I feel like I can finally relax after having had "the talk." (This is not one of my cats. It is a cat-friend I made one afternoon while visiting Shaker Village)

I had The Talk with my boss. My palms still sweat when I think about it. I posted a while back on how scared I was about the discussion and the risk it could pose to my job.

I toyed with trying to keep everything secret while doing IVF, but after yesterday’s appointment, thought better. I believe things happening for a reason. I very much believe that the IVF clinic not being open for another few months is the universe providing an opportunity to get all my ducks in a row, not just with the PCOS diet, but with my work load.

Today at 4:45 I emailed my boss asking if she had a minute at 5 to talk. Much to my dismay she said yes and so I went in, armed with a binder clip to fidget with (I’m extremely fidgety when nervous and if I don’t have a fidgety thing in my hand I will start to fidget with my hair, my glasses, or, worse, my shirt).

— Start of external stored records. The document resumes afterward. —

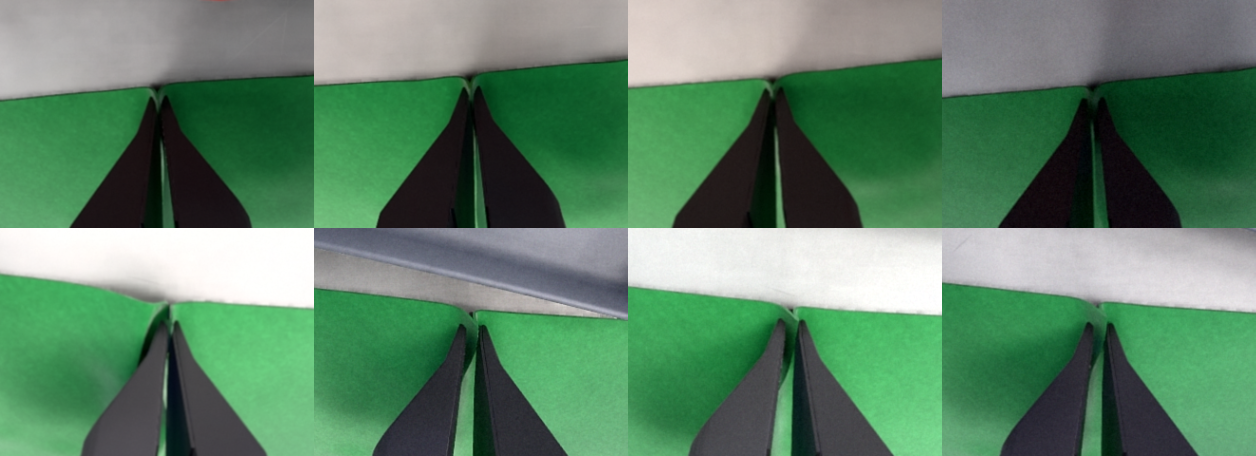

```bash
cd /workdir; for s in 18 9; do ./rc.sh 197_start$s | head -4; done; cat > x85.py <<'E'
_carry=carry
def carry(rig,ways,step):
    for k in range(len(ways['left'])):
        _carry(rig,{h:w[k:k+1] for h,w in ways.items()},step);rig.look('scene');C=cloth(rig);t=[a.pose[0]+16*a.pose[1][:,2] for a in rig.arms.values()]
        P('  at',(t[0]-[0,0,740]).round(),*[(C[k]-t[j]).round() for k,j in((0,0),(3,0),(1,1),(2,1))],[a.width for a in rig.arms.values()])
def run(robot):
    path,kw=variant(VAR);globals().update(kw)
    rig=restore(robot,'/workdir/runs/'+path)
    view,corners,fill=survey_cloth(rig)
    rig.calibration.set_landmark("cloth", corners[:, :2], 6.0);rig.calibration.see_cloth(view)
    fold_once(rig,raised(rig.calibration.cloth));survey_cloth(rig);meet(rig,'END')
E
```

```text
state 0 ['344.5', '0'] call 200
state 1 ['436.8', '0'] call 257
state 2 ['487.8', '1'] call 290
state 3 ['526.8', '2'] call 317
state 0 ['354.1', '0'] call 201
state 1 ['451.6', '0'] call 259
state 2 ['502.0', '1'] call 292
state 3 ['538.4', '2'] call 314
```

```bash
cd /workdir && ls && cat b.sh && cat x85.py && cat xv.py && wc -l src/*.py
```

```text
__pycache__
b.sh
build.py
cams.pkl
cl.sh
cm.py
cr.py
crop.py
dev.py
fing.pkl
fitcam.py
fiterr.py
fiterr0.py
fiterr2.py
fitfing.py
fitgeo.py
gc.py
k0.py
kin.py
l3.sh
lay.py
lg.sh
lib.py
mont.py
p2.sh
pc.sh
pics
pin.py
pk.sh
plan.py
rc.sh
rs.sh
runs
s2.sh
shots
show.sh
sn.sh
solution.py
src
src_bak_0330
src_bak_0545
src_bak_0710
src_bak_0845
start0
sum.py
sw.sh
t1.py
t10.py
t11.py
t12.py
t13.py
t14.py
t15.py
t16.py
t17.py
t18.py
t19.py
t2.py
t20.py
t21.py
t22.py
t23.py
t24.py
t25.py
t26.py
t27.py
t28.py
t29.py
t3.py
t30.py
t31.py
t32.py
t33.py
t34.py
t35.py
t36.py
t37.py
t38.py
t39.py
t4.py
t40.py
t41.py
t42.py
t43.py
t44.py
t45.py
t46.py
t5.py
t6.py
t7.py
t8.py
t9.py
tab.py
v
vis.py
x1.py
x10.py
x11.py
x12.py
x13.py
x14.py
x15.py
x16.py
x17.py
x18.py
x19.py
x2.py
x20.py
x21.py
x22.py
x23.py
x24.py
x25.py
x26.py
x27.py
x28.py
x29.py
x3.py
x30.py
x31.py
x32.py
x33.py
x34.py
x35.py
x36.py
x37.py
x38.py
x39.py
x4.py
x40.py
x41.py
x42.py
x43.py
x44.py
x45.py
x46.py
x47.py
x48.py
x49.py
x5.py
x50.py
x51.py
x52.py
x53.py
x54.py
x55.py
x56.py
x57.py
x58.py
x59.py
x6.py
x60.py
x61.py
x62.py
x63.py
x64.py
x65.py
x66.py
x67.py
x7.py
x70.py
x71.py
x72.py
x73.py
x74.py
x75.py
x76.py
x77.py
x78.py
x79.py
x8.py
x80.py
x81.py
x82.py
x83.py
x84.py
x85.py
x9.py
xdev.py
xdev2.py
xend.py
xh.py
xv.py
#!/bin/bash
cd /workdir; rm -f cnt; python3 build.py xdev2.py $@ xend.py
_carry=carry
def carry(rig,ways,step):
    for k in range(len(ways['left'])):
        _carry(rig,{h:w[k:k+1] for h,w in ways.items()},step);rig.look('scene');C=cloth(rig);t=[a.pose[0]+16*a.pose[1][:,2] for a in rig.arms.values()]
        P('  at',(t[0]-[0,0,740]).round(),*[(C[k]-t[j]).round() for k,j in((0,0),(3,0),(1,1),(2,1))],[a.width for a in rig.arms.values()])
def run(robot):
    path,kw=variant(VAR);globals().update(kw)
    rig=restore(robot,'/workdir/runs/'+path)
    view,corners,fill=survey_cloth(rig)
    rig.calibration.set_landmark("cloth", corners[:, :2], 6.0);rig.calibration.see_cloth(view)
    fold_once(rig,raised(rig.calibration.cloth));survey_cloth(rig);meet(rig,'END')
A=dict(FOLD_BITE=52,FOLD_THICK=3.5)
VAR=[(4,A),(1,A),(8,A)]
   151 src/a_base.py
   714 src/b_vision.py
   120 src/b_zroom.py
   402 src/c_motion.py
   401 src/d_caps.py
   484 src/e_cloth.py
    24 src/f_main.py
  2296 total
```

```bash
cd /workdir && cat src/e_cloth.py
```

I explained to my boss the situation with the eyes and the urgency behind reproducing. I explained to her that I have PCOS and cannot have a baby on my own. I explained that IVF is mostly likely my only hope. I explained that we will be doing several medicated rounds before then just to see if we get lucky. And I explained my desire to work through it all and my determination to stay on-top of my assignments.

Much to my amazement, she supported me fully. She even said that there is extra grant money right now so if I feel we need to bring a temporary person on-board while I’m going through IVF, to let her know.

I was floored. I expected to work extra hours, not to have the option to hire extra help. I’m still in shock, I think. and my armpits are still sweaty.

The entire discussion was surprisingly painless and left me feeling in control of this situation. The last nine months have been a rollercoaster of secret keeping, of stress and of tears. Maybe by being a little more open, I will be able to manage the next cycles with a little more grace and a little less anger.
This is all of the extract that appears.